Mientras los capitales de Francia y de Alemania y de cualquier otro país de la Europa Unida se ponen de acuerdo para explotar hasta la extenuación al proletariado, los trabajadores se enfrentan entre sí o se desentienden de la tragedia de sus hermanos en otros sectores de la producción. ¿Quién recuerda la consigna “proletarios del mundo, uníos”?

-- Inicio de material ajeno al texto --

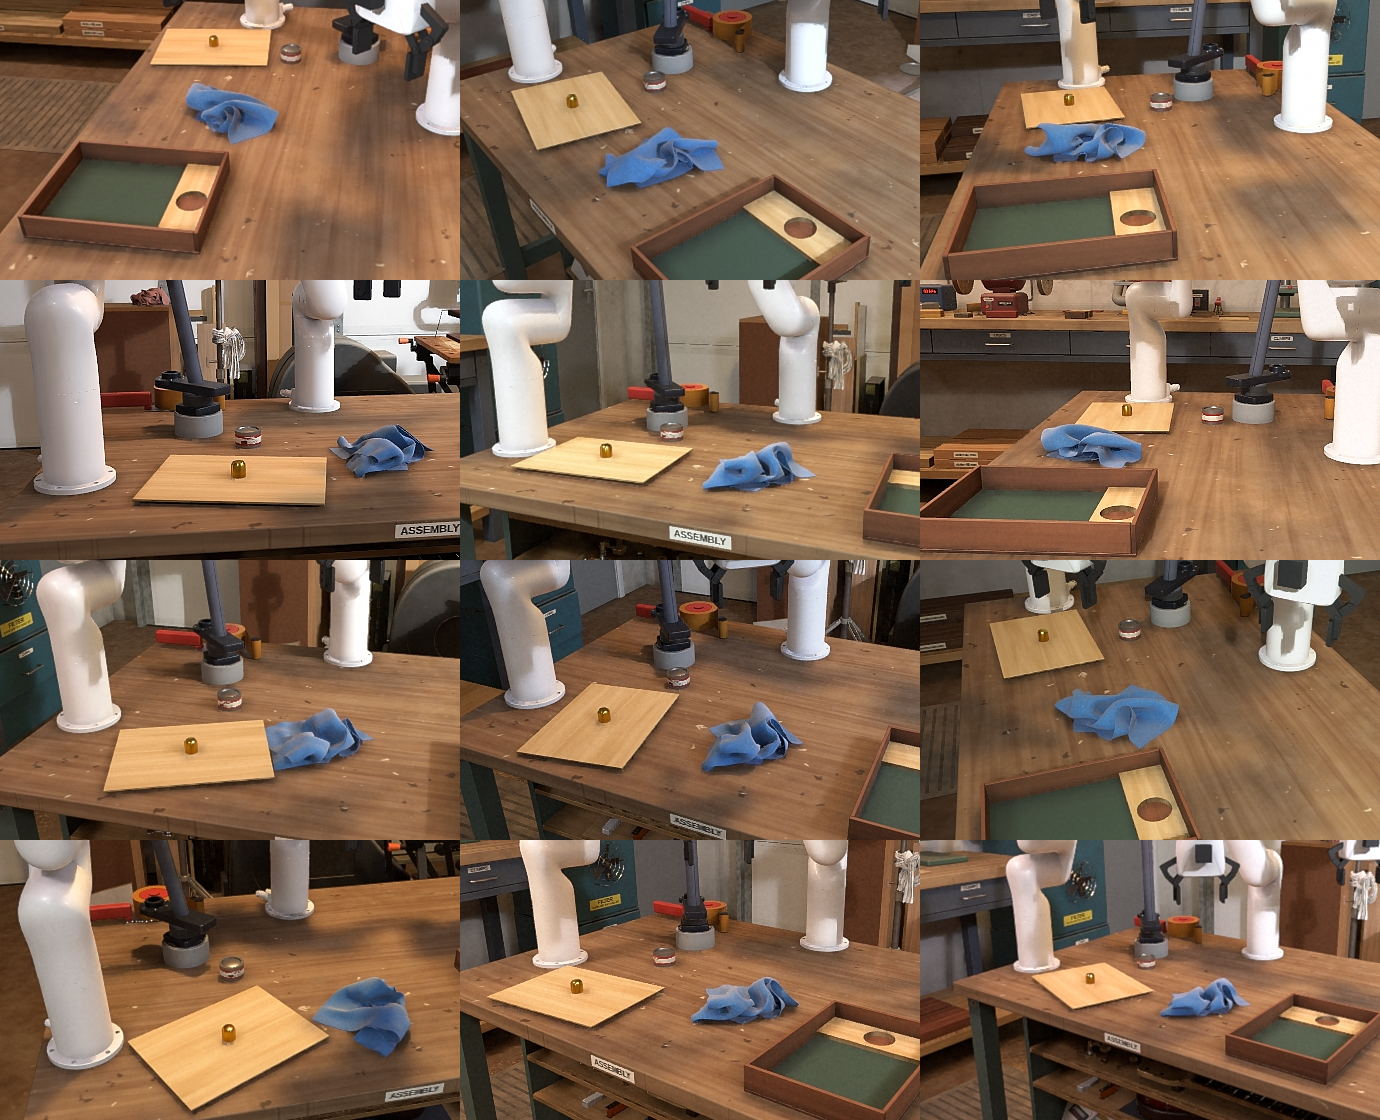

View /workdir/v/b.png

Retrocediendo a la filosofía idealista y liberal que la burguesía acuñó en la Revolución Francesa, ahora los que explican los males del mundo le echan la culpa a la falta de buenas virtudes de sus dirigentes. Recuerdo la expresión satisfecha de Joaquín Almunia respondiendo a una periodista que la culpa de la crisis “la tenía la codicia”. Recuerdo la expresión de desprecio con que la Directora General de la Mujer de Madrid, del PSOE,  leyó mi análisis del Tratado de Maastricht, que publiqué en la revista Poder y Libertad,  en el que exponía estas y más consideraciones y me dijo, “Entonces, ¿qué quieres que seamos como las marroquíes, con el pañuelito en la cabeza?”

De haber descubierto la acumulación constante del capital hemos vuelto a acusarnos de cometer los pecados capitales. De conocer la lucha de clases —“toda la historia del mundo se reduce a la lucha de sus clases”— estamos requiriendo la armonía y el buen entendimiento entre los que viven en el mismo territorio. De denunciar los intereses de la patronal y la explotación del proletariado exigimos hoy el consenso entre “los actores sociales”. De saber que el capitalista extrae  la plusvalía al empleado con el robo de su fuerza de trabajo, hemos pasado a creer que “el esfuerzo hemos de repartirlo entre todos”.

Y así estamos. El capital engordando hasta reventar y el proletariado sufriendo la explotación del siglo XIX. Y lo peor es que la mayoría de las víctimas se creen eso de que la Europa Unida es una buena idea.